Poorer nations suffering from extreme weather disasters, so much so that their citizens are seeking refuge in safer terrains outside their borders, want rich nations like the United States to pay for reparations and to relocate populations.

Preparatory talks ahead of the United Nations Conference on Climate Change to be held in Paris in December has representatives from developing nations asking for more than an already agreed upon $100 billion per year for climate change mitigation measures. They want additional compensation for weather-related disasters as well as a "displacement coordination facility" for refugees. And they want all this to be legally binding as part of the larger anticipated Paris accord.

The U.S. and wealthier nations in the European Union are balking.

The rationale for the additional funds and refugee facility is based on donor country failures to follow through cohesively on aid pledges following weather-related disasters. For example, last March, Cyclone Pam devastated islands in the South Pacific but attention quickly turned to the massive earthquake in Nepal soon thereafter. That left small nations such as Vanuatu, which was devastated, to manage its own cleanup without much in the way of international assistance.

Poorer nations blame extreme weather-related disasters on climate change stemming from emission-polluting countries that have more developed and wealthier economies.

The U.N. Paris conference aims to reach an international, legally biding agreement on climate change that would reduce greenhouse gas emissions and thwart global temperature rise. A separate agreement is being eyed to address losses and damages from extreme weather events, thought to be a result of climate change.

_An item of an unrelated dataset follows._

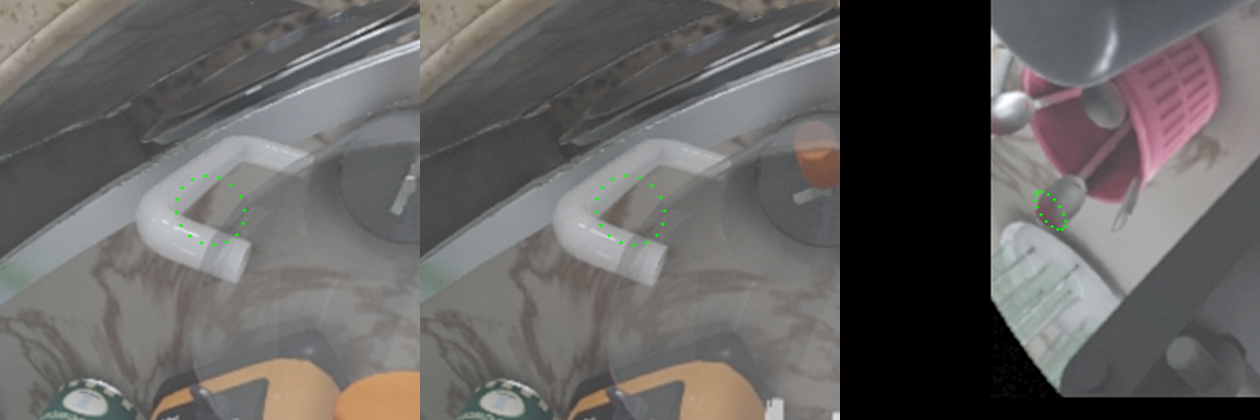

As it stands, the Warsaw Mechanism, adopted in 2013 at the U.N. climate conference in Poland, established a structure to address losses and damages associated with climate change impacts. However that mechanism is due to expire this year when a new climate agreement is reached. Poorer nations who say they are on the front lines of climate change and suffer the worst of its extreme weather ramifications aren't pleased by the expiration. They want loss and damage provisions to be extended and expanded upon.

Reports indicate a compromise will be sought whereby the Warsaw Mechanism is extended, yet carved out from any legally binding agreement.

Meanwhile, environmental groups are lobbying to make reparations even more punitive and require polluting companies in the private sector to step up and also pay for extreme weather-related damages.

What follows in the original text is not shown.